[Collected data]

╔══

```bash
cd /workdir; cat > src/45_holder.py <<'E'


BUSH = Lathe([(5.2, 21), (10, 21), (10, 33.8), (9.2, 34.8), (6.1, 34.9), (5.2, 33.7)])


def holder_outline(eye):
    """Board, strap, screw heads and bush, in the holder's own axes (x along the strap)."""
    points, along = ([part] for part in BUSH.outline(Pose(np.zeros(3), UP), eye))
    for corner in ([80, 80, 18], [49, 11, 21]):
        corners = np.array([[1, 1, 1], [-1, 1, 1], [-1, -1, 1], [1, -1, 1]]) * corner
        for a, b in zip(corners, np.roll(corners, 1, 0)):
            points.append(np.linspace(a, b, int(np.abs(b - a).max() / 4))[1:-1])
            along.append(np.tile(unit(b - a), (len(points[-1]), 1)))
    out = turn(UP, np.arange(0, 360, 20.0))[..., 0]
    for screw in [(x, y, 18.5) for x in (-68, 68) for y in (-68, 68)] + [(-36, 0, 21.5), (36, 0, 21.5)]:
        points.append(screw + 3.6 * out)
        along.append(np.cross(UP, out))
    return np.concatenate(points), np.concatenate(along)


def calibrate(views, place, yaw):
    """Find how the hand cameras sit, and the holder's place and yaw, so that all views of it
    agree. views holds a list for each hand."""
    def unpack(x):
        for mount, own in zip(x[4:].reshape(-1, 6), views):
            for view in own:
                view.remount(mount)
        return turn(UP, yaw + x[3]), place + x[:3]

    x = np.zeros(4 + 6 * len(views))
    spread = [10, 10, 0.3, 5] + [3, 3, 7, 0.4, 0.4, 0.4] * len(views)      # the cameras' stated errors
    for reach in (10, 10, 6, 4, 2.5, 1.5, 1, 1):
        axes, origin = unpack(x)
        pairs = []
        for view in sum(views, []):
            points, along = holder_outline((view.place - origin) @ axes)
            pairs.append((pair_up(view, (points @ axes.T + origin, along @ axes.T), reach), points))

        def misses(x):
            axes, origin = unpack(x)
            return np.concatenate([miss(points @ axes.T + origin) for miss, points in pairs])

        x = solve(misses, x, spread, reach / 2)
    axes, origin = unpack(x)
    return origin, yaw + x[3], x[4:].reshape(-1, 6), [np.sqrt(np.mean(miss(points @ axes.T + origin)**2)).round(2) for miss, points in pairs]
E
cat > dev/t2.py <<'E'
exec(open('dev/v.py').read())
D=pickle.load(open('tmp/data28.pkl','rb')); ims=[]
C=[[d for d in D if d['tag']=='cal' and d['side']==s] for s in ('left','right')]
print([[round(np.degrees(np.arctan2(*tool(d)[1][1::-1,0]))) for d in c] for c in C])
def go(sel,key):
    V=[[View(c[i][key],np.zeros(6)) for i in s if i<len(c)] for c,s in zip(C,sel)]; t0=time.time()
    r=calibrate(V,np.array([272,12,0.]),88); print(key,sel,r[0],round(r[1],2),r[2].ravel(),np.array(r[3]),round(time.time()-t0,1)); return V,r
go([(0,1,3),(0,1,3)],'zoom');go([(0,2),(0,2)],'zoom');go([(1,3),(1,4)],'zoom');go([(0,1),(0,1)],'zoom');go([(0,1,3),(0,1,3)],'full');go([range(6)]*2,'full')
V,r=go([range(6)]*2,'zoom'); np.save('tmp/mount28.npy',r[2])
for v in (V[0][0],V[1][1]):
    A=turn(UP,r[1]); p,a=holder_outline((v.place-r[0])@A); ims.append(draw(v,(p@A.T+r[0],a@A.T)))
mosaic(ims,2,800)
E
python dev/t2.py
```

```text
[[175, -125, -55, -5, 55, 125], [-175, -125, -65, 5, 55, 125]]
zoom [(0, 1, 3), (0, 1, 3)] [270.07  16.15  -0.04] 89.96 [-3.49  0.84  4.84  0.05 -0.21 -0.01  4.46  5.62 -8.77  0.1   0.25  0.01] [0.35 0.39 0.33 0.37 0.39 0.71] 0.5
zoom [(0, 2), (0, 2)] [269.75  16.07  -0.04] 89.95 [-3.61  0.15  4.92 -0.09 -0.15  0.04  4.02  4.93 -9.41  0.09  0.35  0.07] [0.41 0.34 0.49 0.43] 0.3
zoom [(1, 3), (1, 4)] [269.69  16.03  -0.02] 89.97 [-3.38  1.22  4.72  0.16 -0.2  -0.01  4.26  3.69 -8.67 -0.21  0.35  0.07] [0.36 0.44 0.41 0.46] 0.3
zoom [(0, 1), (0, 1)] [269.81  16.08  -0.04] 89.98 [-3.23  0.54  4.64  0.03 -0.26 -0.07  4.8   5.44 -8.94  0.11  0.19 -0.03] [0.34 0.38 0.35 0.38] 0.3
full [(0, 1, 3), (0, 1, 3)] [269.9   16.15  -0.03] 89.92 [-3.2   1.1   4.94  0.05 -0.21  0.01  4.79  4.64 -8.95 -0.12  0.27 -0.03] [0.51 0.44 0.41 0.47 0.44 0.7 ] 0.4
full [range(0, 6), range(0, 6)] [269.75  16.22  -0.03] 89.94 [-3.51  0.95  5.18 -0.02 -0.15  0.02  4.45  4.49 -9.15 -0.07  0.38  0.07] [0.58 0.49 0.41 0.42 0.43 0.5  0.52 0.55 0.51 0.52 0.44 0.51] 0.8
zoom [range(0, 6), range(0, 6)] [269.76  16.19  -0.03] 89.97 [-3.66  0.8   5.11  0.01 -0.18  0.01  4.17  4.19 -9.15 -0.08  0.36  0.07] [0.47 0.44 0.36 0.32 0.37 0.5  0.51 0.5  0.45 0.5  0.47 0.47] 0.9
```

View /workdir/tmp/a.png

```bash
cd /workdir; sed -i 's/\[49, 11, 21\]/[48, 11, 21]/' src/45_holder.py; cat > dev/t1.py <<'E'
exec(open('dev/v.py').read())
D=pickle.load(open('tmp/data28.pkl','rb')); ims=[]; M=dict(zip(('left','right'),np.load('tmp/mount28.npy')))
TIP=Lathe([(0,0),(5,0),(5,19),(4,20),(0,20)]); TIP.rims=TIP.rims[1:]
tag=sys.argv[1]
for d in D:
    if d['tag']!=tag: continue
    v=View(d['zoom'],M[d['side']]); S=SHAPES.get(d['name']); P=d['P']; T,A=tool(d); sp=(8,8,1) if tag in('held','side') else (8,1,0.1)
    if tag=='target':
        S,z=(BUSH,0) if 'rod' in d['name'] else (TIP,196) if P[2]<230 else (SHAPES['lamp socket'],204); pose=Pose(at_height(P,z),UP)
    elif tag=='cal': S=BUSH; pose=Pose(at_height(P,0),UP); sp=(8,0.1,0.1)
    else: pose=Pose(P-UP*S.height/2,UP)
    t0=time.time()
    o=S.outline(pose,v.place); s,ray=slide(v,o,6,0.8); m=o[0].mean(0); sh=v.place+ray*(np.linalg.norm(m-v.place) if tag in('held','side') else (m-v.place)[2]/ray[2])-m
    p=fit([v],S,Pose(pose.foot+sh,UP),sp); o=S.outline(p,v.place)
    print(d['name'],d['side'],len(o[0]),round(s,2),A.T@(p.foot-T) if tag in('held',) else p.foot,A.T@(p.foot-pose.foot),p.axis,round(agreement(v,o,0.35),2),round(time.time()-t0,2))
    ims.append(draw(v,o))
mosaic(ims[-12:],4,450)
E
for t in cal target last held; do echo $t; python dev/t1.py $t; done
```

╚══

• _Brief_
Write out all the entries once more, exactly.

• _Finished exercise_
```bash
cd /workdir; cat > src/45_holder.py <<'E'


BUSH = Lathe([(5.2, 21), (10, 21), (10, 33.8), (9.2, 34.8), (6.1, 34.9), (5.2, 33.7)])


def holder_outline(eye):
    """Board, strap, screw heads and bush, in the holder's own axes (x along the strap)."""
    points, along = ([part] for part in BUSH.outline(Pose(np.zeros(3), UP), eye))
    for corner in ([80, 80, 18], [49, 11, 21]):
        corners = np.array([[1, 1, 1], [-1, 1, 1], [-1, -1, 1], [1, -1, 1]]) * corner
        for a, b in zip(corners, np.roll(corners, 1, 0)):
            points.append(np.linspace(a, b, int(np.abs(b - a).max() / 4))[1:-1])
            along.append(np.tile(unit(b - a), (len(points[-1]), 1)))
    out = turn(UP, np.arange(0, 360, 20.0))[..., 0]
    for screw in [(x, y, 18.5) for x in (-68, 68) for y in (-68, 68)] + [(-36, 0, 21.5), (36, 0, 21.5)]:
        points.append(screw + 3.6 * out)
        along.append(np.cross(UP, out))
    return np.concatenate(points), np.concatenate(along)


def calibrate(views, place, yaw):
    """Find how the hand cameras sit, and the holder's place and yaw, so that all views of it
    agree. views holds a list for each hand."""
    def unpack(x):
        for mount, own in zip(x[4:].reshape(-1, 6), views):
            for view in own:
                view.remount(mount)
        return turn(UP, yaw + x[3]), place + x[:3]

    x = np.zeros(4 + 6 * len(views))
    spread = [10, 10, 0.3, 5] + [3, 3, 7, 0.4, 0.4, 0.4] * len(views)      # the cameras' stated errors
    for reach in (10, 10, 6, 4, 2.5, 1.5, 1, 1):
        axes, origin = unpack(x)
        pairs = []
        for view in sum(views, []):
            points, along = holder_outline((view.place - origin) @ axes)
            pairs.append((pair_up(view, (points @ axes.T + origin, along @ axes.T), reach), points))

        def misses(x):
            axes, origin = unpack(x)
            return np.concatenate([miss(points @ axes.T + origin) for miss, points in pairs])

        x = solve(misses, x, spread, reach / 2)
    axes, origin = unpack(x)
    return origin, yaw + x[3], x[4:].reshape(-1, 6), [np.sqrt(np.mean(miss(points @ axes.T + origin)**2)).round(2) for miss, points in pairs]
E
cat > dev/t2.py <<'E'
exec(open('dev/v.py').read())
D=pickle.load(open('tmp/data28.pkl','rb')); ims=[]
C=[[d for d in D if d['tag']=='cal' and d['side']==s] for s in ('left','right')]
print([[round(np.degrees(np.arctan2(*tool(d)[1][1::-1,0]))) for d in c] for c in C])
def go(sel,key):
    V=[[View(c[i][key],np.zeros(6)) for i in s if i<len(c)] for c,s in zip(C,sel)]; t0=time.time()
    r=calibrate(V,np.array([272,12,0.]),88); print(key,sel,r[0],round(r[1],2),r[2].ravel(),np.array(r[3]),round(time.time()-t0,1)); return V,r
go([(0,1,3),(0,1,3)],'zoom');go([(0,2),(0,2)],'zoom');go([(1,3),(1,4)],'zoom');go([(0,1),(0,1)],'zoom');go([(0,1,3),(0,1,3)],'full');go([range(6)]*2,'full')
V,r=go([range(6)]*2,'zoom'); np.save('tmp/mount28.npy',r[2])
for v in (V[0][0],V[1][1]):
    A=turn(UP,r[1]); p,a=holder_outline((v.place-r[0])@A); ims.append(draw(v,(p@A.T+r[0],a@A.T)))
mosaic(ims,2,800)
E
python dev/t2.py
```

```text
[[175, -125, -55, -5, 55, 125], [-175, -125, -65, 5, 55, 125]]
zoom [(0, 1, 3), (0, 1, 3)] [270.07  16.15  -0.04] 89.96 [-3.49  0.84  4.84  0.05 -0.21 -0.01  4.46  5.62 -8.77  0.1   0.25  0.01] [0.35 0.39 0.33 0.37 0.39 0.71] 0.5
zoom [(0, 2), (0, 2)] [269.75  16.07  -0.04] 89.95 [-3.61  0.15  4.92 -0.09 -0.15  0.04  4.02  4.93 -9.41  0.09  0.35  0.07] [0.41 0.34 0.49 0.43] 0.3
zoom [(1, 3), (1, 4)] [269.69  16.03  -0.02] 89.97 [-3.38  1.22  4.72  0.16 -0.2  -0.01  4.26  3.69 -8.67 -0.21  0.35  0.07] [0.36 0.44 0.41 0.46] 0.3
zoom [(0, 1), (0, 1)] [269.81  16.08  -0.04] 89.98 [-3.23  0.54  4.64  0.03 -0.26 -0.07  4.8   5.44 -8.94  0.11  0.19 -0.03] [0.34 0.38 0.35 0.38] 0.3
full [(0, 1, 3), (0, 1, 3)] [269.9   16.15  -0.03] 89.92 [-3.2   1.1   4.94  0.05 -0.21  0.01  4.79  4.64 -8.95 -0.12  0.27 -0.03] [0.51 0.44 0.41 0.47 0.44 0.7 ] 0.4
full [range(0, 6), range(0, 6)] [269.75  16.22  -0.03] 89.94 [-3.51  0.95  5.18 -0.02 -0.15  0.02  4.45  4.49 -9.15 -0.07  0.38  0.07] [0.58 0.49 0.41 0.42 0.43 0.5  0.52 0.55 0.51 0.52 0.44 0.51] 0.8
zoom [range(0, 6), range(0, 6)] [269.76  16.19  -0.03] 89.97 [-3.66  0.8   5.11  0.01 -0.18  0.01  4.17  4.19 -9.15 -0.08  0.36  0.07] [0.47 0.44 0.36 0.32 0.37 0.5  0.51 0.5  0.45 0.5  0.47 0.47] 0.9
```

View /workdir/tmp/a.png

```bash
cd /workdir; sed -i 's/\[49, 11, 21\]/[48, 11, 21]/' src/45_holder.py; cat > dev/t1.py <<'E'
exec(open('dev/v.py').read())
D=pickle.load(open('tmp/data28.pkl','rb')); ims=[]; M=dict(zip(('left','right'),np.load('tmp/mount28.npy')))
TIP=Lathe([(0,0),(5,0),(5,19),(4,20),(0,20)]); TIP.rims=TIP.rims[1:]
tag=sys.argv[1]
for d in D:
    if d['tag']!=tag: continue
    v=View(d['zoom'],M[d['side']]); S=SHAPES.get(d['name']); P=d['P']; T,A=tool(d); sp=(8,8,1) if tag in('held','side') else (8,1,0.1)
    if tag=='target':
        S,z=(BUSH,0) if 'rod' in d['name'] else (TIP,196) if P[2]<230 else (SHAPES['lamp socket'],204); pose=Pose(at_height(P,z),UP)
    elif tag=='cal': S=BUSH; pose=Pose(at_height(P,0),UP); sp=(8,0.1,0.1)
    else: pose=Pose(P-UP*S.height/2,UP)
    t0=time.time()
    o=S.outline(pose,v.place); s,ray=slide(v,o,6,0.8); m=o[0].mean(0); sh=v.place+ray*(np.linalg.norm(m-v.place) if tag in('held','side') else (m-v.place)[2]/ray[2])-m
    p=fit([v],S,Pose(pose.foot+sh,UP),sp); o=S.outline(p,v.place)
    print(d['name'],d['side'],len(o[0]),round(s,2),A.T@(p.foot-T) if tag in('held',) else p.foot,A.T@(p.foot-pose.foot),p.axis,round(agreement(v,o,0.35),2),round(time.time()-t0,2))
    ims.append(draw(v,o))
mosaic(ims[-12:],4,450)
E
for t in cal target last held; do echo $t; python dev/t1.py $t; done
```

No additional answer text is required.